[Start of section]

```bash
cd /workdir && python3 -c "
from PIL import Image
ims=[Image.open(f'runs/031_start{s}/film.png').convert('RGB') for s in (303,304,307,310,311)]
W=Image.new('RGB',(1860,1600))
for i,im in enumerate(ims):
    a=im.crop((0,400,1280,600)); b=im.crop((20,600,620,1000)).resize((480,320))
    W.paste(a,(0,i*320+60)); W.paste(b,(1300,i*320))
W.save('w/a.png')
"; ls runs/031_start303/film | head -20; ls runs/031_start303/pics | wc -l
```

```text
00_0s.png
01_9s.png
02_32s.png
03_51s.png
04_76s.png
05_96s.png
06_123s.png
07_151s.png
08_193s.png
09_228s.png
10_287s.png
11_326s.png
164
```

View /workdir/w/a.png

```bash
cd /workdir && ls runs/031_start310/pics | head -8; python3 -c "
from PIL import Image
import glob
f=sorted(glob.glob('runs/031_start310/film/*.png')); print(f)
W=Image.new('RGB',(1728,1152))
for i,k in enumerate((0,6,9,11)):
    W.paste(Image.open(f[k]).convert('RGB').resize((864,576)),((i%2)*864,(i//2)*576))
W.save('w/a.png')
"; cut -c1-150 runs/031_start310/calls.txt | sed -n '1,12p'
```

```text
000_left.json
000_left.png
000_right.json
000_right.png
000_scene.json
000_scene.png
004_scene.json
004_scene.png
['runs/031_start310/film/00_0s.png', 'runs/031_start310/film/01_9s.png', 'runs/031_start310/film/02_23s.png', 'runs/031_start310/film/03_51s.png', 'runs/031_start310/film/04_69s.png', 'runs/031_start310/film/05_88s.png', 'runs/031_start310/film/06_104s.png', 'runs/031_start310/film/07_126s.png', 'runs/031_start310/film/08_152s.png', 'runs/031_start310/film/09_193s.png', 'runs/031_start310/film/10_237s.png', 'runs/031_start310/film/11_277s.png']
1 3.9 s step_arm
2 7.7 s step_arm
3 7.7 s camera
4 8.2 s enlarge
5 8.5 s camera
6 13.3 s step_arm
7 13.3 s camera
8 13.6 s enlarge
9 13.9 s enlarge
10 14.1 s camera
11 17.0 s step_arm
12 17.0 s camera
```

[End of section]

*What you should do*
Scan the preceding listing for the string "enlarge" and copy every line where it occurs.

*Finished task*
4 8.2 s enlarge
8 13.6 s enlarge
9 13.9 s enlarge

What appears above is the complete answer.